Grimsby finally lowered the tranq gun and placed it back in its case. “I’m sorry...it’s just that..it’s been quite the day.”
“For all of us Len. Don’t forget that- Come on we’ve need to move. Everyone down to the lake.”
Sheppard stayed behind to douse the flames of the fire while the others worked slowly through the trees along a thin path to the water side. When Sheppard joined them he found Buck sitting in the middle of the canoe holding onto both sides as Grimsby, Rabbit and Amber tried to push the canoe. If it weren’t for the seriousness of their situation Sheppard might have laughed at the sight. Instead he ran to help the others push.
“Malcolm you’re going to have to get out.”
“I’m fine right here where I am!”
“You’re too heavy. We can’t get the canoe from dragging on the bottom.”
Grudgingly, Buck climbed out with the skill of a clumsy waiter, back into the water. He helped get Amber and Rabbit into the canoe then, with great effort joined them in the middle while almost capsizing the vessel. Grimsby vaulted himself into the front and Sheppard the rear taking up the paddles and beginning to dig into the water. Together they moved silently and swiftly across the lake which had calmed down to a shimmering sheet of glass with the onset of darkness.

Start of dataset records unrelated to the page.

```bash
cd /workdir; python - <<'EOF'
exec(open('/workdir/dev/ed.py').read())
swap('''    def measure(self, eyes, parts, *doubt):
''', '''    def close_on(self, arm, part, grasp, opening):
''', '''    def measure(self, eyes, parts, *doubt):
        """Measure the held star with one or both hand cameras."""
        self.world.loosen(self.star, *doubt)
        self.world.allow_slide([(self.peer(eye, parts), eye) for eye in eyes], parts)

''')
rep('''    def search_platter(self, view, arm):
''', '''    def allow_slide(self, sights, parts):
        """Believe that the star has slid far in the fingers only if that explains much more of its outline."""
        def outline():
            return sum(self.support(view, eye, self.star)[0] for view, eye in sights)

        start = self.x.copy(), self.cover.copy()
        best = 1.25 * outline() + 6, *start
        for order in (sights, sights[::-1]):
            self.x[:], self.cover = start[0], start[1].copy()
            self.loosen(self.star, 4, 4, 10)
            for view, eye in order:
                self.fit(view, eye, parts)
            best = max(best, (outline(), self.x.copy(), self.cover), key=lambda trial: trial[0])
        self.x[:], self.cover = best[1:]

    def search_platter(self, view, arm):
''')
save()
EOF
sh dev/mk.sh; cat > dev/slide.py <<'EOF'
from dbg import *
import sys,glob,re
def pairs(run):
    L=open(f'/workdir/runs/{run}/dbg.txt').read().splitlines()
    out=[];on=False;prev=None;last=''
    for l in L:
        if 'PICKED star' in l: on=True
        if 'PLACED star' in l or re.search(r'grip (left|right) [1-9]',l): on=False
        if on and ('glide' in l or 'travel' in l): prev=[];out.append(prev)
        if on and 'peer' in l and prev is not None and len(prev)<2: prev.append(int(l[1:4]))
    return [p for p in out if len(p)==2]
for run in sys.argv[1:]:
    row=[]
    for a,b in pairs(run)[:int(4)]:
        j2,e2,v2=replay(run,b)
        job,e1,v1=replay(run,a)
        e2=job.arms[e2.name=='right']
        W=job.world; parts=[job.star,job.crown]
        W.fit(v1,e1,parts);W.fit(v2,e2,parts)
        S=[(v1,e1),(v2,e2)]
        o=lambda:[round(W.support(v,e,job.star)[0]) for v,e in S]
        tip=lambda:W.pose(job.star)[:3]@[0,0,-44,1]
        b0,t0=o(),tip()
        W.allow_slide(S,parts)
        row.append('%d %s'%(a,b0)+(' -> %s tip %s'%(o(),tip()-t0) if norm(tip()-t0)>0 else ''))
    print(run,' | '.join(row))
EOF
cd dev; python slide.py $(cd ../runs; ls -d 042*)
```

It was a good forty-five minutes before they could see the charcoal outline of the opposite shore. At that time the canoe began to waiver gliding hard right and then left.
Grimsby mumbled. “Sheppard, what are you doing back there? You’re not helping. What, did you suddenly forget how to paddle?”
Sheppard pulled his oar from the water and placed it across his knees and bowed his head with a sigh, while the others turned to look at him. “Sorry. I’m just tired. Malcolm would you mind taking it from here?” He handed the oar up to Buck, who despite his fear, took it and managed to get the rhythm going again with Grimsby.
Rabbit turned and looked at Sheppard with grave concern. “You’re sick aren’t you?”
“I’m tired Rabbit. That’s all.”
The boy cocked his head to the side and peered at Sheppard with a piercing gaze. A single tear rolled down his cheek. “You don’t have much time. It will happen tomorrow. I see the aura growing around you.”
Thunder rumbled in the distance as the rain was set to move in for another drenching. Behind them on the western shore, several searchlights ripped through the darkness scouring the forest from above. Grant and his people were back. They were being hunted once more.